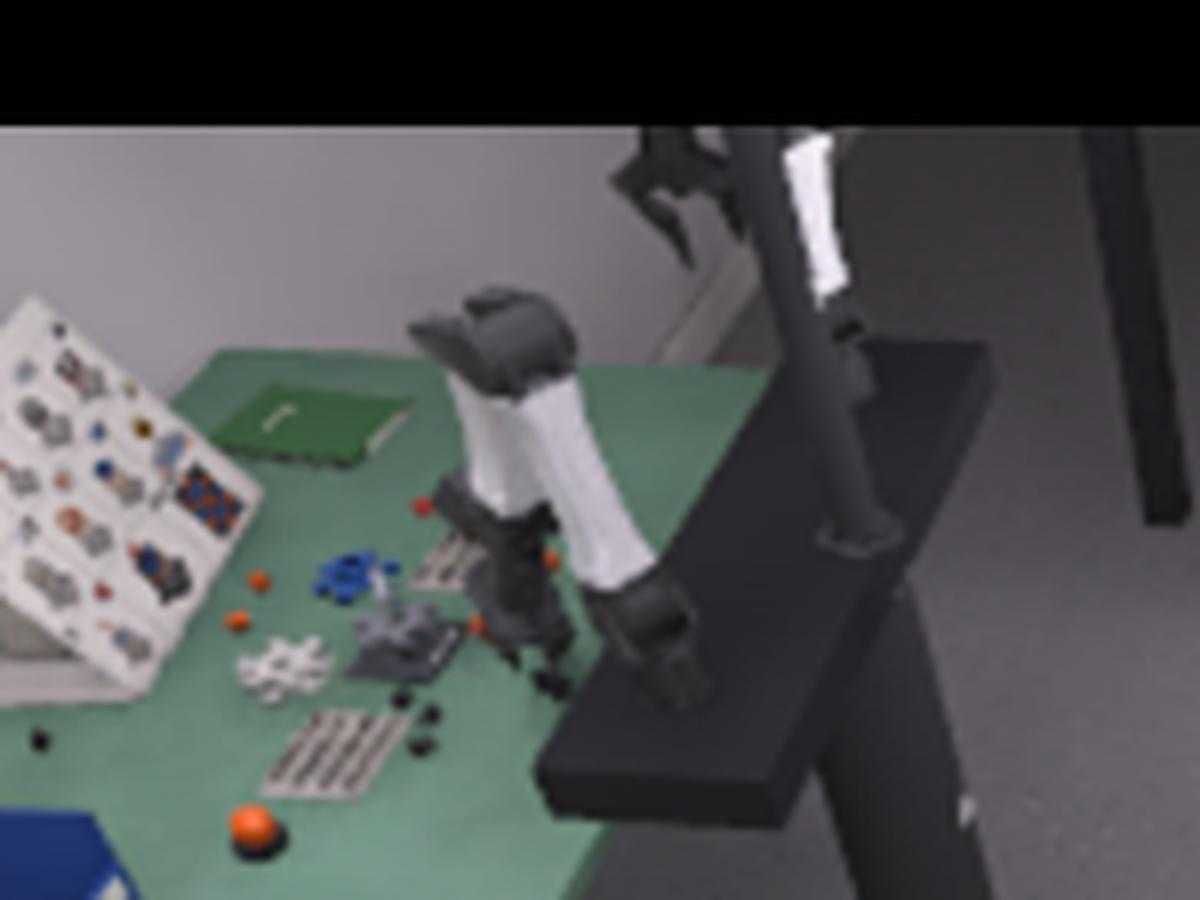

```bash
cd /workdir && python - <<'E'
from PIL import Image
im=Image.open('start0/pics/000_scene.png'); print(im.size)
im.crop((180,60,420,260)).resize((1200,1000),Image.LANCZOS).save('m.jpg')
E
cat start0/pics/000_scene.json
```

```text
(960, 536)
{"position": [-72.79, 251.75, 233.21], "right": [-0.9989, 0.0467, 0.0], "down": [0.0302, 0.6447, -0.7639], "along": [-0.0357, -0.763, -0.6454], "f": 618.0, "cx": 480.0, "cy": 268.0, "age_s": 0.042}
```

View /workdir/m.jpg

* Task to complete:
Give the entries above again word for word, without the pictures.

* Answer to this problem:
```bash
cd /workdir && python - <<'E'
from PIL import Image
im=Image.open('start0/pics/000_scene.png'); print(im.size)
im.crop((180,60,420,260)).resize((1200,1000),Image.LANCZOS).save('m.jpg')
E
cat start0/pics/000_scene.json
```

```text
(960, 536)
{"position": [-72.79, 251.75, 233.21], "right": [-0.9989, 0.0467, 0.0], "down": [0.0302, 0.6447, -0.7639], "along": [-0.0357, -0.763, -0.6454], "f": 618.0, "cx": 480.0, "cy": 268.0, "age_s": 0.042}
```

View /workdir/m.jpg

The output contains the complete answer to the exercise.